私の本業は、マーケティングとブランディングだ。つまりは「付加価値を創造し、モノを売ること」が仕事である。

現代アートについては、書道家の武田双雲氏が、現代アート作家の「Souun」として活動を始めたときからプロデュースしている。作品づくりの文脈やストーリー開発、メディア展開や企業コラボ、そして彼の初めての大規模な個展「ピカソ、ごめん、展。」の名称から仕様、これら彼の現代アート作家としてのローンチプランを詳細まで担当してきた。

つまり、私は、アートにおけるブランドマーケティングを「試みている」わけだ。

こうした経験や、現代アートの名だたるギャラリストたちからレクチャーを受けるなかで、私は、「ブランドとアートの“心理的購買メカニズム”は、本質的に同じではないか」という結論に達したのだ(もちろんアートの持つ投資的側面は別として)。 

アートはビジネスの100年先を走っていた


数年前から、「ビジネスへの効用としてのアート」というイシューを書籍などでよく見かけるようになったが、その際には、おおむね次の2つくらいの文脈で語られることが多い。

1つは、「直感や感性がビジネスにおいて重要(有効)であり、アートによってそれを磨くことができる」という話。もう1つは、「グローバルなビジネスの場においては、教養としてのアートが役に立つ」という話だ。

しかし、この2つ以外にも「ビジネスへの効用としてのアート」を考えるうえで大切なことがある。それは、ビジネスとアートにはとても大きな類似点があるということだ。売り方やブランディング、感動の届け方に至るまで、両者の「心理的購買メカニズム」の本質には、大いなる関連があるのだ。

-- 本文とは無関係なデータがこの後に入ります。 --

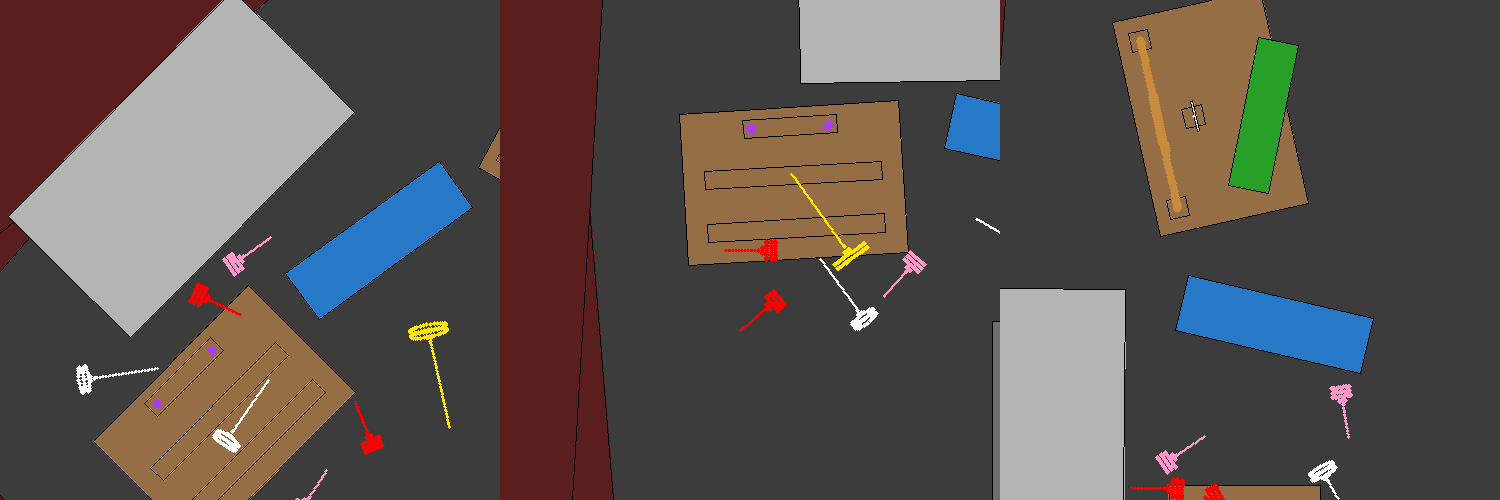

ブランディング(=売り物に付加価値をつける)の手法は、モノを売るために使われる100年以上も前から、アートのシーンでは使われてきた。つまりビジネスにとっては大いなる先達となるわけだ。ブランドマーケティングを学ぼうと思ったら、歴史的にはるか先を走っているアートの付加価値のつけ方を学べばよいわけだ。

ただ、アートでは、その仕組みは明文化されていない。商品としてのアート作品の価値についてはかなり研究されていて、「なぜアートが価値を持つのか」という問いにおいては、ブランドの価値づけより深い考察がなされている。

しかし、その価値創造の仕組みは、残念ながら分類、整理されていない。アートの場合、売り場や流通現場は、アートフェアやオークションであり、メーカーはプライマリー作品の販売を担うギャラリーであり、そこにはマスマーケティングは必要がなかったからだ。

売り方の論理を普遍的に構築してきたブランドマーケティングと、価値創造に優れたアート、双方の共通点を解き明かして、理解することで、ビジネスに活用できる視点を得られるはずだと考えている。